Лазунка переоделся в принесенную одежду. Ириньица собрала его казацкое платье в узел, завязала крест-накрест рушниками.

– Куда, гость-голубь, прикажешь саблю скласть? Али все в горнице, где опочивал, положить?

– Все прячь, хозяюшка, пистоли тож, окромя одного, кой помене, тот заберу с собой. А теперь, Васинька, новой стрелец-молодец, пойдем на Москву глядеть!

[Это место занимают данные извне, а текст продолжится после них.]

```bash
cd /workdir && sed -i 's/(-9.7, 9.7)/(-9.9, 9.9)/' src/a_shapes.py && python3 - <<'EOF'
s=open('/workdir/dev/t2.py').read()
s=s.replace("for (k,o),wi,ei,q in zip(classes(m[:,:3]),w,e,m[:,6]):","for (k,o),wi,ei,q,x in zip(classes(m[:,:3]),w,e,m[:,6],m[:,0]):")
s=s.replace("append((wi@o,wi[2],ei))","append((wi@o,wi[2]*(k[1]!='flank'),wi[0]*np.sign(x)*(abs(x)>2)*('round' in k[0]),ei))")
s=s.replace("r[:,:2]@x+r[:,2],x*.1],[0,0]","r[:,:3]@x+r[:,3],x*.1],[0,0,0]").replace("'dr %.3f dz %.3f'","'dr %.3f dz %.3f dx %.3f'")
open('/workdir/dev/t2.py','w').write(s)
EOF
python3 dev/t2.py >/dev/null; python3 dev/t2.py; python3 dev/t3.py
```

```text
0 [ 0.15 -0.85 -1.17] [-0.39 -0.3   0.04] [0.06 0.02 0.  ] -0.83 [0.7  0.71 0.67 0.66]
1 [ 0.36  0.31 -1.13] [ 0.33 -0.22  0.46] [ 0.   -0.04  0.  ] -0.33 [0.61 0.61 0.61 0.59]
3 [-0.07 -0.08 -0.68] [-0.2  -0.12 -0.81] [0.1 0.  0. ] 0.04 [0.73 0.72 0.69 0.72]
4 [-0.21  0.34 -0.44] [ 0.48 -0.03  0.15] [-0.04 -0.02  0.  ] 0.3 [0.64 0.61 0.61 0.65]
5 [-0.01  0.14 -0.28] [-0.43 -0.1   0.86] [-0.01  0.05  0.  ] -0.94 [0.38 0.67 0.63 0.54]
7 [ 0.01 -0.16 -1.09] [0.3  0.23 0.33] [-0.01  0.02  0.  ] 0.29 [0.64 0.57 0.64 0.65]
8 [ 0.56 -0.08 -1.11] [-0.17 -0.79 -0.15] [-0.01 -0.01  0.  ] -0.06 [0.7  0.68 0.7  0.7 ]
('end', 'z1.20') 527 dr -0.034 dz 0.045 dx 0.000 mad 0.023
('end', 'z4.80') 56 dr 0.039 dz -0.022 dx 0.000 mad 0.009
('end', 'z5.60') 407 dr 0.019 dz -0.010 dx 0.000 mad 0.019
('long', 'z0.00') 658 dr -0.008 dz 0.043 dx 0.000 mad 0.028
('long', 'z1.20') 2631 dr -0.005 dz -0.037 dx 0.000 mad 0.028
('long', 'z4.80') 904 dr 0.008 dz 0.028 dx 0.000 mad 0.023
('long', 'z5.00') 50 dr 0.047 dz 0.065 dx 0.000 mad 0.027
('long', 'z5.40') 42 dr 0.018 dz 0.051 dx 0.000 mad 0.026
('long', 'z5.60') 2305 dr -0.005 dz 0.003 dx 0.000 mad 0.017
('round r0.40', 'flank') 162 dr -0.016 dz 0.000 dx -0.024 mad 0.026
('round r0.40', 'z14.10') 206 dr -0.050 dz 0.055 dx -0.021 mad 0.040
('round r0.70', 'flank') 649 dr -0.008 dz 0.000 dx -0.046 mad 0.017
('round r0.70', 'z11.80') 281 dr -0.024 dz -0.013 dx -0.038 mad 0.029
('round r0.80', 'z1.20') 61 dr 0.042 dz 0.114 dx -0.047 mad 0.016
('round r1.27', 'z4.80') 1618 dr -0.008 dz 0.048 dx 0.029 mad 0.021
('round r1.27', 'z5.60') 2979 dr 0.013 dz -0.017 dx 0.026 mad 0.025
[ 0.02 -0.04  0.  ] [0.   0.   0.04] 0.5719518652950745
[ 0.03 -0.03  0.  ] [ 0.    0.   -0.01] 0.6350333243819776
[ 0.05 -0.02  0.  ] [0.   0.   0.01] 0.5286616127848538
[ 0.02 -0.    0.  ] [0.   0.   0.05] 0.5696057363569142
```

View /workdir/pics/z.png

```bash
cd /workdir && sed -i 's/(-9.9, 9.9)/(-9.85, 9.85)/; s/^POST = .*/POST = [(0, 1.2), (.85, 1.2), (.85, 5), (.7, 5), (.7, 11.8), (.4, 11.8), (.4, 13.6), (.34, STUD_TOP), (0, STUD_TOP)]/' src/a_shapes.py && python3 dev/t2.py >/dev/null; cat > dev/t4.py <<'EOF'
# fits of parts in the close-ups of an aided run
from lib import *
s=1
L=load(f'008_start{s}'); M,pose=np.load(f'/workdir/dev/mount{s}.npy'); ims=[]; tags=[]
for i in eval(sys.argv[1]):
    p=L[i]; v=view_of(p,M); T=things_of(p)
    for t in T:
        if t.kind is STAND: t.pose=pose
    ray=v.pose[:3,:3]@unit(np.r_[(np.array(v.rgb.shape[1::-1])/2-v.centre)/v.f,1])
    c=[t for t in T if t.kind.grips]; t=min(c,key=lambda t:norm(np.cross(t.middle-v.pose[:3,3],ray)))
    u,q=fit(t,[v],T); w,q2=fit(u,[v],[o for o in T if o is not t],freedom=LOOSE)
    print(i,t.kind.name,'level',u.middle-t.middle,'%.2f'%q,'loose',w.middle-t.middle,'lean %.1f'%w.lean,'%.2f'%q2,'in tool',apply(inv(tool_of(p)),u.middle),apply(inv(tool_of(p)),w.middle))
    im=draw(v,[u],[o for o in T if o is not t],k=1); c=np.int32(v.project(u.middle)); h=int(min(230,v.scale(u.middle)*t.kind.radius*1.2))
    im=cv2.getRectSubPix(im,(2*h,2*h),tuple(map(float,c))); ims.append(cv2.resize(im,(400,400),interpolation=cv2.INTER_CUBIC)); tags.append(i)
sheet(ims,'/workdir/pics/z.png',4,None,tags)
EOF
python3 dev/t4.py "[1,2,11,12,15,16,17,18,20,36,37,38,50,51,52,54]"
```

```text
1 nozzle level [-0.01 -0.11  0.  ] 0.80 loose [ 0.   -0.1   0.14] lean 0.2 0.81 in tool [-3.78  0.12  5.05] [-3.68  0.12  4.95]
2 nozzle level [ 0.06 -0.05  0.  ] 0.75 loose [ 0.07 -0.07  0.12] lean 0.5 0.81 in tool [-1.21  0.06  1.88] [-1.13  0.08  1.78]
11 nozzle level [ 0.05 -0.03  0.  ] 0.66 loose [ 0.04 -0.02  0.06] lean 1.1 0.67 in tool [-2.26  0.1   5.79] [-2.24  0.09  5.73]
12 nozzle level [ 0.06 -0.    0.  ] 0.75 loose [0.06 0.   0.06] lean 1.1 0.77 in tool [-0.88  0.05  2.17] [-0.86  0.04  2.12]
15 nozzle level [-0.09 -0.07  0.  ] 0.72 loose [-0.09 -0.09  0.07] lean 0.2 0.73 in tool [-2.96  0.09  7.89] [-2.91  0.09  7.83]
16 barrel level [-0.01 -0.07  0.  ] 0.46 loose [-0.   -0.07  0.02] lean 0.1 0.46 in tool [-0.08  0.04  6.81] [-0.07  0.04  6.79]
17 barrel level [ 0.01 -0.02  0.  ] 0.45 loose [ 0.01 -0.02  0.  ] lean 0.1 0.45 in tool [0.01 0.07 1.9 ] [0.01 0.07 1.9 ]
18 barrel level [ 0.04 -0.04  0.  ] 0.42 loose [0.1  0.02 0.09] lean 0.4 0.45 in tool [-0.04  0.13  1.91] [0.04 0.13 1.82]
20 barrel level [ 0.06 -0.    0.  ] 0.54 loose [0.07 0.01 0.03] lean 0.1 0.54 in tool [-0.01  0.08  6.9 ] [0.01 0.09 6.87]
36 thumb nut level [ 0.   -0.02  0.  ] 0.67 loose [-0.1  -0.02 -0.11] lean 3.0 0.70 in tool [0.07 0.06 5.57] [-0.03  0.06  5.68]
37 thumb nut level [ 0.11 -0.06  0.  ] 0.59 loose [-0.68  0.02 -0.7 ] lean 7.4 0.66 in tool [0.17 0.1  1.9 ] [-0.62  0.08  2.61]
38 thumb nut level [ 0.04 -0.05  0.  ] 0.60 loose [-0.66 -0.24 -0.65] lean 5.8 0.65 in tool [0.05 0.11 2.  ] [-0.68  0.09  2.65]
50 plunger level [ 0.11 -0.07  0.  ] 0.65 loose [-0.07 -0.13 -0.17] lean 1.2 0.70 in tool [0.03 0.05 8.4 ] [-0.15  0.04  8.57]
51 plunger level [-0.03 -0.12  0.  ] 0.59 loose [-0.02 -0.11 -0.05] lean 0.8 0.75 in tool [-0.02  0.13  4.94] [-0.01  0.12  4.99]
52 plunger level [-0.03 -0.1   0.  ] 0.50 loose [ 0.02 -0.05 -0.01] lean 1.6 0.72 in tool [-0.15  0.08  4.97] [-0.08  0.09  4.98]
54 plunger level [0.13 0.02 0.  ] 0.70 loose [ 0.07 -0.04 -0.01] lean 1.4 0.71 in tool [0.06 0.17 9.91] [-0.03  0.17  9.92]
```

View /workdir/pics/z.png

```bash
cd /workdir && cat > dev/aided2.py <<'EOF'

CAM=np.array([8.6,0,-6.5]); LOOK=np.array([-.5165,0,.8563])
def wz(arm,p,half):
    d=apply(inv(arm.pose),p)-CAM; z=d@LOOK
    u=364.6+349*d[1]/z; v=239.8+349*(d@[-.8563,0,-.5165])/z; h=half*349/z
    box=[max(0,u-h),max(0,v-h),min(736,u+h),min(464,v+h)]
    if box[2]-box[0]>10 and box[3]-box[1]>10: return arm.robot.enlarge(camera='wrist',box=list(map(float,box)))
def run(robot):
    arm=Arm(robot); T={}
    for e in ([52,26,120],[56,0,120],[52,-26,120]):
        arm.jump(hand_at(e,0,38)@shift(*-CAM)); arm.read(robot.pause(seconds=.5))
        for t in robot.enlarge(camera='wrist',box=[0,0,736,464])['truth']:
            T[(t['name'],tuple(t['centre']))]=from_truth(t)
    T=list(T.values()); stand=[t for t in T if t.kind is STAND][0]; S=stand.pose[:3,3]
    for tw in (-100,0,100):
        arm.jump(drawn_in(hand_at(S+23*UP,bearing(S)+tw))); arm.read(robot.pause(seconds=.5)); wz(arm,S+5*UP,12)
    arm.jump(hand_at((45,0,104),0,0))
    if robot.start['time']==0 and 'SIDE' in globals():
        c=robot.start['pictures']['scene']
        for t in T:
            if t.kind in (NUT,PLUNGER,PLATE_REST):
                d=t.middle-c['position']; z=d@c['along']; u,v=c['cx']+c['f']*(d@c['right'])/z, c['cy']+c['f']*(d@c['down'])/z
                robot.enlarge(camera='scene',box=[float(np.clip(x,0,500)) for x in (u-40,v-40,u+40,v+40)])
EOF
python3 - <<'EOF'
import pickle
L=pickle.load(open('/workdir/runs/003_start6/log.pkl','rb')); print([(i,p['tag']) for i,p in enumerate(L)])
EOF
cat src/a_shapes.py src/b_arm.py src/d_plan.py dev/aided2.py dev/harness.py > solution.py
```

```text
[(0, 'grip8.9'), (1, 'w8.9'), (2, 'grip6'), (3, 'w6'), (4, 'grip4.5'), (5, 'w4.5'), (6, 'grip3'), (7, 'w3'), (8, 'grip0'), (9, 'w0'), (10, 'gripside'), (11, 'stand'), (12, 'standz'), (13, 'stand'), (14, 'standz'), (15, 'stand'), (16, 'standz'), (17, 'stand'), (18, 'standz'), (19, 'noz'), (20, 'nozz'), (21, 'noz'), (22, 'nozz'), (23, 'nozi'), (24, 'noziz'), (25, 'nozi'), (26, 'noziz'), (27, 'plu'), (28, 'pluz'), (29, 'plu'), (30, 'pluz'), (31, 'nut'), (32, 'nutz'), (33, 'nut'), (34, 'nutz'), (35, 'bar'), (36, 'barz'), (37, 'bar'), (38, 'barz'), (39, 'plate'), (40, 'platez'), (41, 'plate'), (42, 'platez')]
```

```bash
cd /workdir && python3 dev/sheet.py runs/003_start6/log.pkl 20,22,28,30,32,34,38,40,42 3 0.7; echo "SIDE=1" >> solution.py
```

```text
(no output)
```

– Ты, дитятко, на весь день не уходи – надобен!

– Верну скоро, мама!

Оба ушли.

3

В царской палате у окна в углу – узорчатая круглая печь; дальше под окнами – гладкие лавки без бумажников на точеных ножках; у лавок спереди деревянные узоры, похожие на кружево. Потолок палаты золоченый, своды расписные. На потолке писаны угодники; иные в схимах, иные с раскрытыми книгами в руках. На стенах в сумраке по тусклому золоту – темные головы львов и орлов с крыльями. Выше царского места за столом, крытым красным сукном с золоченой бахромой, на стене образа с дробницами[125] кругом венцов в жемчугах и алмазах. От зажженных лампад пахнет деревянным маслом и гарью. Из крестовой тянет ладаном: царь молится. На царском столе часы фряжские: рыцарь в серебряном шлеме, в латах. Часы вделаны в круглый щит с левой руки; в правой рыцарь держит копье. Тут же серебряная чернильница, песочница такая же и лебяжьи очиненные перья да вместо колокольчика «позовного» золотой свисток. В стороне по левую стол дьяков, покрытый черным. Над столом согнулись к бумагам дьяк Ефим, питомец боярина Киврина, с длинной светло-русой бородой, такими же волосами, расчесанными в пробор; кроме Ефима еще три дьяка. Дьяк думный в шапке, похожей на стрелецкую, с красным верхом, верх в жемчугах, шапка опушена куницей. У думного дьяка на шее жемчужная тесьма с золотой печатью. Остальные дьяки без шапок, лишь у Ефима на шее такая же тесьма, как и у думного, только с орлом.

На лавках, ближе к царскому месту, два боярина в атласных ферязях с парчовыми вошвами на рукавах узорчатых, шитых в клопец. Один боярин в голубой, другой в рудо-желтой ферязи, оба в горлатных шапках вышиной около аршина; шапки с плоским верхом, верх широкий; длиннобородый, с посохом – боярин Пушкин и новый любимец царя – «новшец», любитель иноземщины – с короткой бородой и низко стриженными волосами.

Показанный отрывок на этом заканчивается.